Another inventive aspect relates to a dual work function semiconductor device comprising: a substrate comprising a first region and a second region; a first transistor on the first region comprising a first gate dielectric layer, a first dielectric capping layer and a first metal gate electrode and having a first (as-deposited) work function; and a second transistor on the second region comprising a second gate dielectric layer, a second dielectric capping layer and a second metal gate electrode and having a second work function wherein: the first gate dielectric and the second gate dielectric are made of the same material; the second dielectric capping layer is made of the same material with the first dielectric capping layer, further comprising one or more elements, the elements being selected to modify the first (as deposited) work function to obtain the second work function; and the second metal gate electrode is made of the same material with the first metal gate electrode, further comprising one or more elements, the elements being selected to modify the first (as deposited) work function to obtain the second work function.

The first transistor may be a NMOS transistor and the second transistor may be a PMOS transistor.

The first gate dielectric may include, or consist of, HfSiON.

The first dielectric capping layer may include, or consist of, lanthanum oxide (LaOx) or lanthanum oxinitride (LaNOx), wherein x is a real number 0<x≦1.

The element may be Al.

The first metal gate electrode may include, or consist of, Ta2C or TaxCyNz, with x, y, z being real numbers and x+y+z=1.

Other inventive aspects are defined in the attached claims, in which each claim or alternative within a claim is a separate embodiment of the present invention.

BRIEF DESCRIPTION OF THE DRAWINGS

All drawings are intended to illustrate some aspects and embodiments of the present invention. The drawings described are only schematic and are non-limiting.

FIG. 1a is a diagram illustrating schematically the selective implantation of the work function tuning element into the PMOS region of the gate stack according to an embodiment of the present invention.

FIG. 1b is a diagram illustrating schematically the gate stack upon implantation of the work function tuning element and thermal treatment according to an embodiment of the present invention.

FIG. 2a is a diagram illustrating the gate stack with the work function tuning element containing layer deposited upon and removed selectively from the NMOS region according to an embodiment of the present invention.

FIG. 2b is a diagram illustrating the gate stack in FIG. 2a, upon thermal treatment and diffusion of the work function tuning element into the underlying layers (metal electrode and dielectric capping layer) according to an embodiment of the present invention.

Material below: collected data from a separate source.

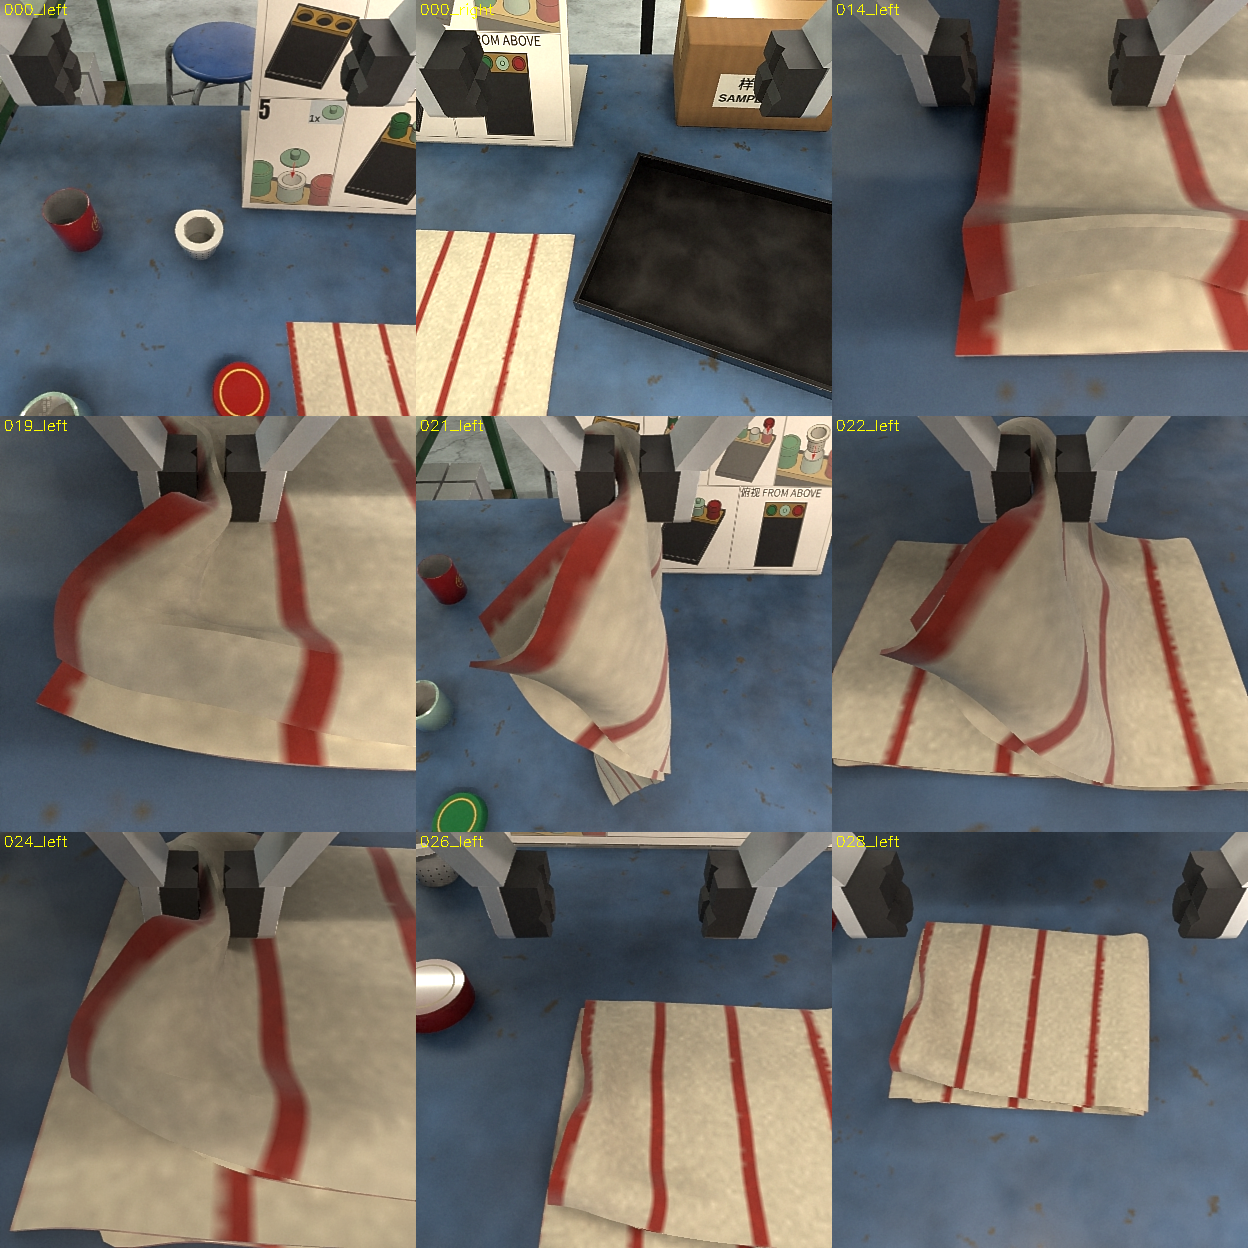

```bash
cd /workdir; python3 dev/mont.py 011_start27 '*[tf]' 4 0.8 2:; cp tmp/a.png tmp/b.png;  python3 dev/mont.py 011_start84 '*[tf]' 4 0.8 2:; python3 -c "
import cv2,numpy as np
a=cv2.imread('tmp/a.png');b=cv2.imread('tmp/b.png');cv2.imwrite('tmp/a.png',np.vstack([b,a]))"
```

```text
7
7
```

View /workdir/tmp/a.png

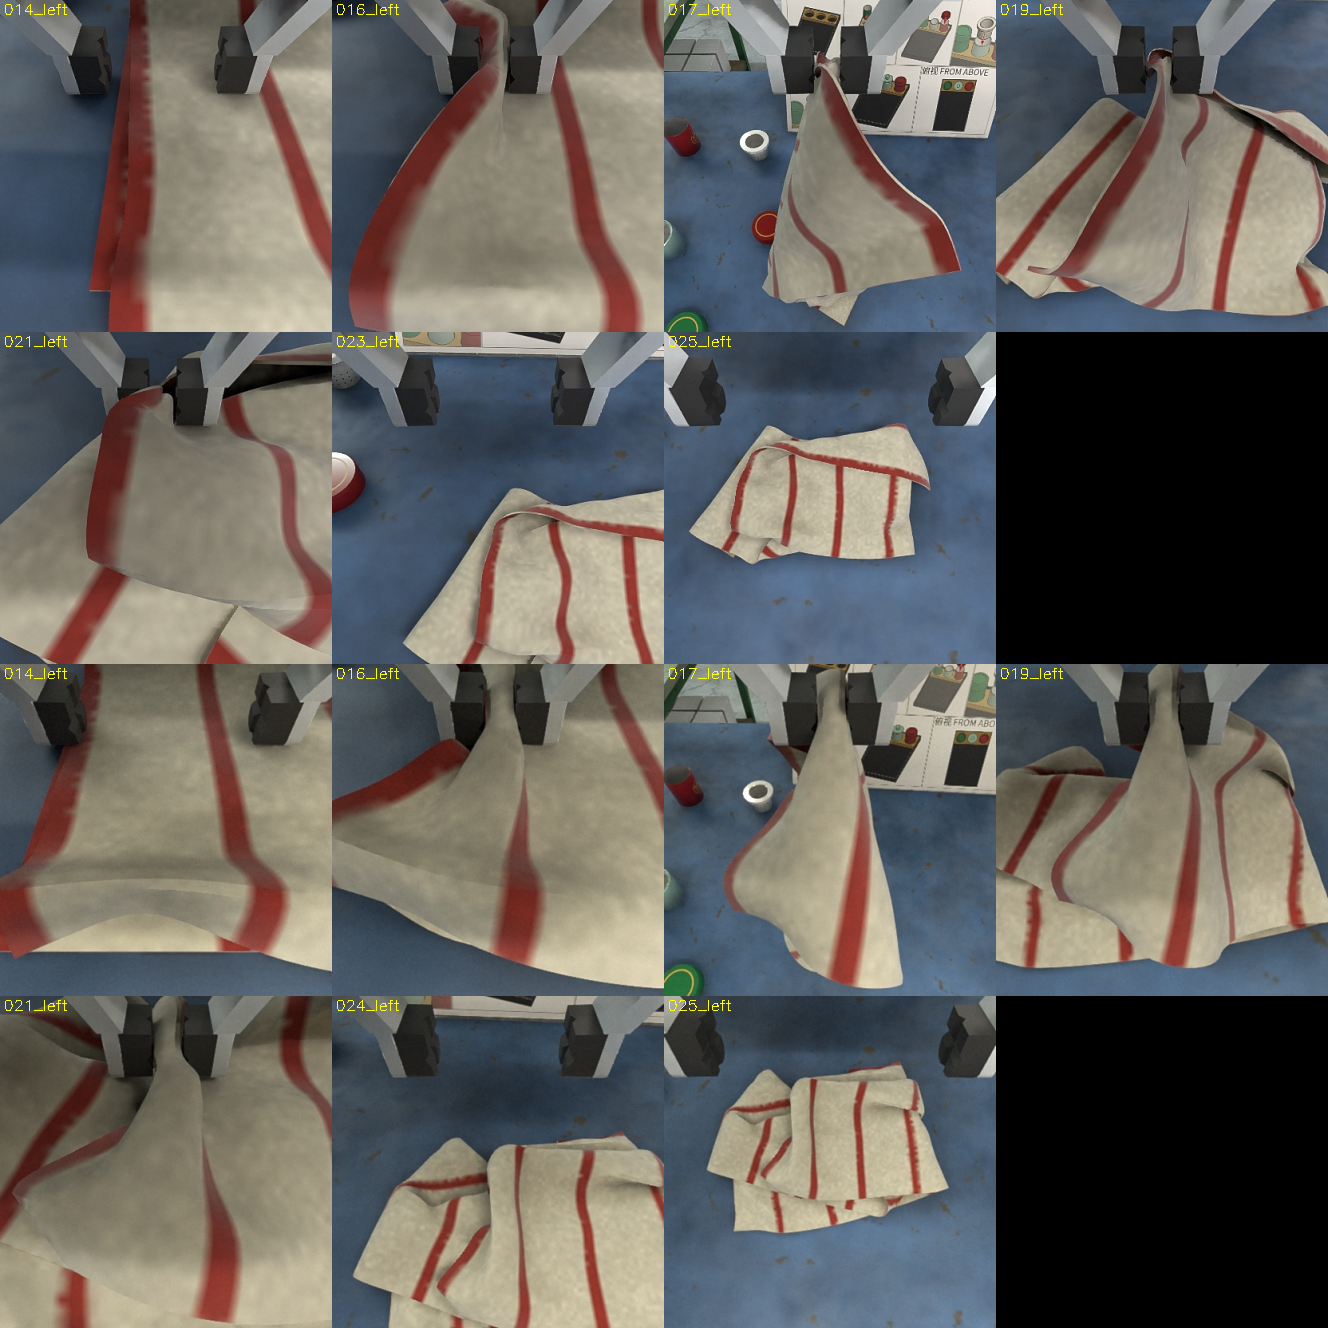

DETAILED DESCRIPTION OF CERTAIN INVENTIVE EMBODIMENTS

The present invention will be described with respect to particular embodiments and with reference to certain drawings but the invention is not limited thereto but only by the claims. Any reference signs in the claims shall not be construed as limiting the scope. The drawings described are only schematic and are non-limiting. In the drawings, the size of some of the elements may be exaggerated and not drawn on scale for illustrative purposes.

Where the term “comprising” is used in the present description and claims, it does not exclude other elements or steps. Where an indefinite or definite article is used when referring to a singular noun e.g. “a” or “an”, “the”, this includes a plural of that noun unless something else is specifically stated.

Furthermore, the terms first, second and the like in the description and in the claims, are used for distinguishing between similar elements and not necessarily for describing a sequence, either temporally, spatially, in ranking or in any other manner. It is to be understood that the terms so used are interchangeable under appropriate circumstances and that the embodiments of the invention described herein are capable of operation in other sequences than described or illustrated herein.

The terms deeper or higher are used to denote the relative position of elements in a substrate. With deeper is meant that these elements are more distant from a main surface of the substrate from which side the measurement is to be performed.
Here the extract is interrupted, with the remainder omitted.